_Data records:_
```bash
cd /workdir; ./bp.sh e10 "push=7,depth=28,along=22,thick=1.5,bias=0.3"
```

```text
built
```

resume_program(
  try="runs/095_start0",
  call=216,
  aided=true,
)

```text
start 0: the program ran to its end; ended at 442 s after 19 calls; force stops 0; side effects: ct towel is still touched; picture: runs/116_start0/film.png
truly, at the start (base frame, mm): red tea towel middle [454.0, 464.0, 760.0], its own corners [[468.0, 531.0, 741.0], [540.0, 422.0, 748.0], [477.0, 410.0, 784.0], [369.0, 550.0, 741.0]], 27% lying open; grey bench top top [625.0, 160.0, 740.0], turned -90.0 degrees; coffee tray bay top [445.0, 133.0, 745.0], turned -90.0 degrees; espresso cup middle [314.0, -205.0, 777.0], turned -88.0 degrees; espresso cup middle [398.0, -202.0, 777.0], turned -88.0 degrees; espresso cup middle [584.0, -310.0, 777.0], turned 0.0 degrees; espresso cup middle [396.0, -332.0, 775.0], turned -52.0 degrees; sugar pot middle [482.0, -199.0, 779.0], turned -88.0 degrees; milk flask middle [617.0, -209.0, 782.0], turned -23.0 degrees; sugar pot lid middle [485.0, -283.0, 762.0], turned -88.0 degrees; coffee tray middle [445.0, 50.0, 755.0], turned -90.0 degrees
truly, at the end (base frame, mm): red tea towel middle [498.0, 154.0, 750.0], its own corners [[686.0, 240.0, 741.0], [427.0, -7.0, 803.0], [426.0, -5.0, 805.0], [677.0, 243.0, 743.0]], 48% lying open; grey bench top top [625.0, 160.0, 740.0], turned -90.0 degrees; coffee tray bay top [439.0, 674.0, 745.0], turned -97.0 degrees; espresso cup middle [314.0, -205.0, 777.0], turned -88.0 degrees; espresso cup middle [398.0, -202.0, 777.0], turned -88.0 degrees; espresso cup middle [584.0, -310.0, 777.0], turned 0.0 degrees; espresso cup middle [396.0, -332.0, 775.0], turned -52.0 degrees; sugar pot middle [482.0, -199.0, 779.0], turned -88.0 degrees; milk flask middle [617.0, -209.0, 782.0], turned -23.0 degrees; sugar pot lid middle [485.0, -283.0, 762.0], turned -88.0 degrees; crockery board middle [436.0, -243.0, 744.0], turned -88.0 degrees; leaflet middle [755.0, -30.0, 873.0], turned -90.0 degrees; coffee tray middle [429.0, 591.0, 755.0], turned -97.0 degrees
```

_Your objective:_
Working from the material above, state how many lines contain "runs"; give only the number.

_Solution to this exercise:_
2